Considerações Finais

 

 

O conjunto de aspectos analisados permite identificar na “Escola”, a presença de um modelo escolar tradicional caracterizado por uma postura conservadora que se traduz em uma proposta de educação voltada para a valorização do conhecimento e do professor como portador desse conhecimento.

A análise dos planos de ensino não permite afirmar que a “Escola” pesquisada esteja despreocupada com o conhecimento elaborado e transmitido via conteúdos disciplinares, uma vez que a organização dos planos de ensino se realiza com enfoque específico no conteúdo a ser transmitido por meio das disciplinas escolares.  Na “Escola” as disciplinas são vistas ainda como indispensáveis instrumentos de sistematização de saberes e habilidades. Para os sujeitos da “Escola” pesquisada, o conteúdo transmitido por meio das disciplinas escolares continua sendo importante meio para a transmissão dos conhecimentos acumulados ao longo do tempo e que a sala de aula é lócus privilegiado de ensino.

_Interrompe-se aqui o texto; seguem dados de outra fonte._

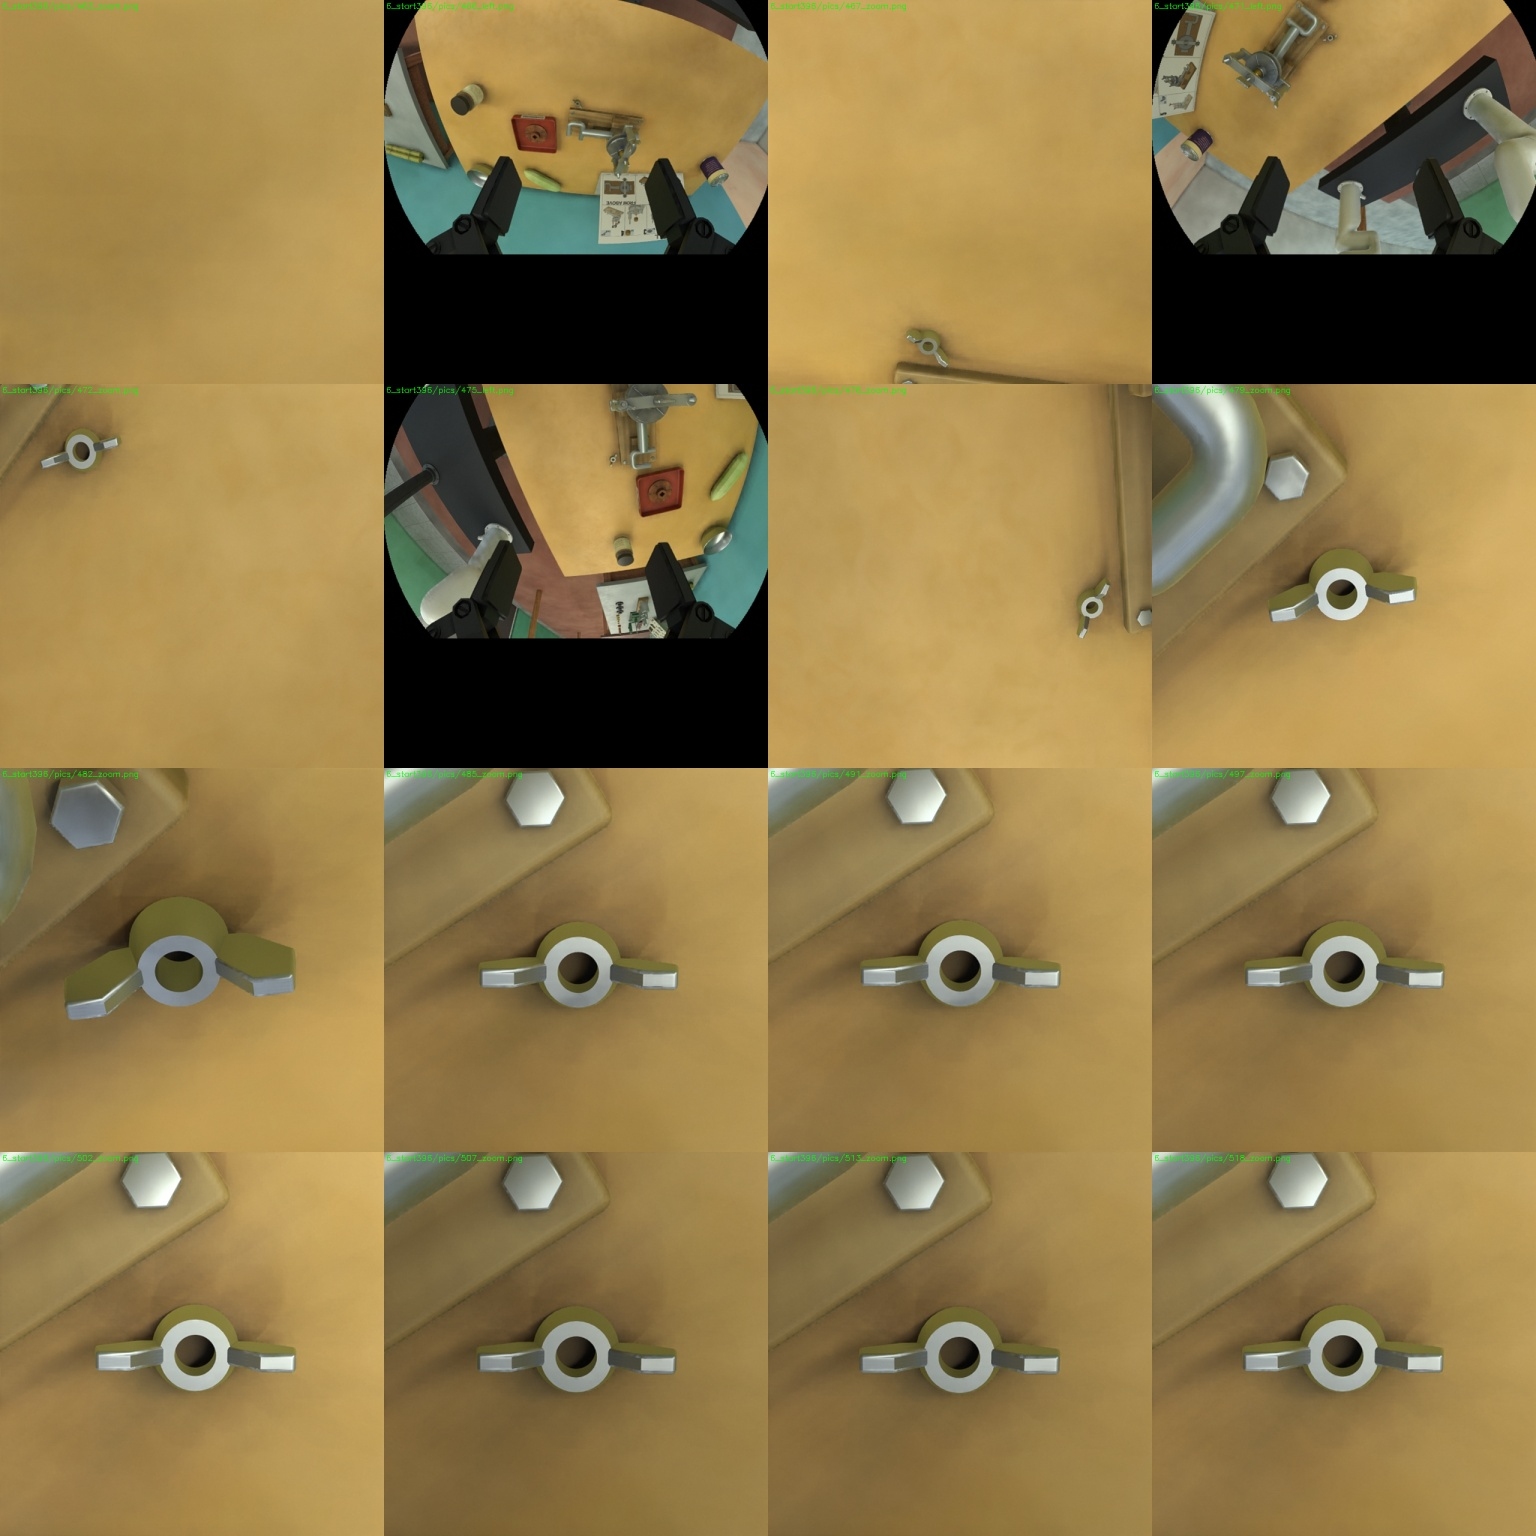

Na concepção de alguns professores e principalmente na concepção da direção da “Escola”, a educação escolar parece se constituir basicamente em um processo institucional de transmissão de conhecimentos e de inclusão de valores socialmente aceitos. Uma característica que comprova tal sugestão pode ser observada, no fato de que, por meio de seu desenvolvimento histórico, a “Escola” vem mantendo o essencial: um plano de ensino que se organiza em disciplinas isoladas, delimitadas e estanques cujos conteúdos devem ser transmitidos em prazos convencionalmente estabelecidos (bimestre, semestre ou ano) e uma metodologia de ensino que se fundamenta na passagem de informações de professor para aluno.

As informações coletadas permitem afirmar, que a implantação do regime de progressão continuada, não gerou uma mudança na concepção em torno da valorização dos conhecimentos transmitidos pela “Escola” e nem em torno da organização do currículo. Na “Escola” a referência continua sendo os planos de ensino e não outras formas de organização curricular, inclusive nota-se uma postura atuante da Sra. Diretora quanto ao acompanhamento do trabalho docente, em especial ao cumprimento dos planos de ensino supramencionados.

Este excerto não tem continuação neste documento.